Автор: Catherine Mayer
Издательство: HarperCollins
Жанр: Биографии и Мемуары
isbn: 9780008254384
isbn:
For Thatcher, downplaying her force of character or pretending to match any culturally generated ideals of femininity was never a serious option. Occasionally her advisers persuaded her to give interviews in which she awkwardly described a domesticity that was clearly inauthentic. She preferred to ignore her sex, but the men around her seemed unable to forget it. ‘She has the eyes of Caligula and the mouth of Marilyn Monroe,’ observed French President François Mitterrand, creepily. His successor Jacques Chirac whined about Thatcher during a confrontation at a summit: ‘What more does that housewife want from me? My balls on a plate?’
Veteran Conservative MP and former Cabinet minister Ken Clarke, forgetting he was wearing a microphone ahead of a TV interview with another former Cabinet minister, Malcolm Rifkind, voiced a milder version of this sentiment in a discussion of Theresa May that he did not intend for broadcast. ‘Theresa is a bloody difficult woman,’ he said. Clarke’s thought train continued to its obvious conclusion: ‘But you and I worked for Margaret Thatcher.’ Britain’s first female Prime Minister is the model by which the second female Prime Minister, and all other female leaders, continue to be judged.
Facile though these comparisons are, female leaders, as a class, tend to resemble Thatcher in one respect. There is less show-offery. Women more often appear to thrive on the exercise of power than the attendant publicity. Think how Angela Merkel compares to Nicolas Sarkozy and Silvio Berlusconi, or Theresa May to her one-time leadership rival Boris Johnson, or Hillary to Bill or Donald. Thatcher never sought press coverage for its own sake.

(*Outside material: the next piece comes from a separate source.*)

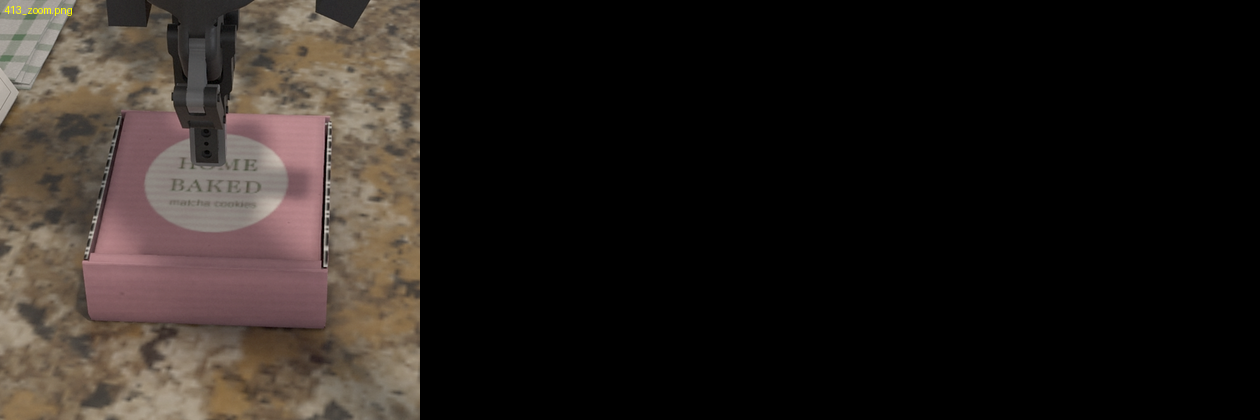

There is a commonality between Thatcher and Merkel that is also worthy of mention: a background in science. When Thatcher entered politics, she forged a new path. The elite of society imbued their sons with the expectation of leadership, and trades unions provided an alternative training ground for political talent. Family ties delivered the world’s first female Prime Minister, Sri Lanka’s Sirimavo Bandaranaike, to power and installed the world’s longest-serving female leader, India’s Indira Gandhi, in office. Political dynasties produced Aung San Suu Kyi, Sheikh Hasina, her predecessor Khaleda Zia, Pakistan’s Benazir Bhutto, Indonesia’s Megawati Sukarnoputri, Argentinian Presidents Isabel Martínez de Perón and Cristina Fernández de Kirchner, Cory Aquino of the Philippines, and South Korea’s Park Geun-hye. Thatcher had no such advantages. She studied chemistry and went on to work in the field at the food manufacturer Lyons (where, legend has it, she helped to invent soft-scoop ice cream).
Angela Merkel found a calm berth in East Germany as a researcher in physical chemistry. These parallels are noteworthy because the duo also gained a reputation for the kind of evidence-based decision-making more routinely associated with laboratories than parliaments. Even so, Thatcher and Merkel will be remembered for big, bold projects rooted in ideology and emotion rather than cold calculation. Thatcherism held, at its core, an instinctive and visceral moral certitude that branded opposing ideologies as not just wrong but malign. Merkel’s pivot from cautious consensus-builder to passionate advocate of European engagement in solving the refugee crisis drew deep on her own experience. She too had been the wrong side of the barbed wire.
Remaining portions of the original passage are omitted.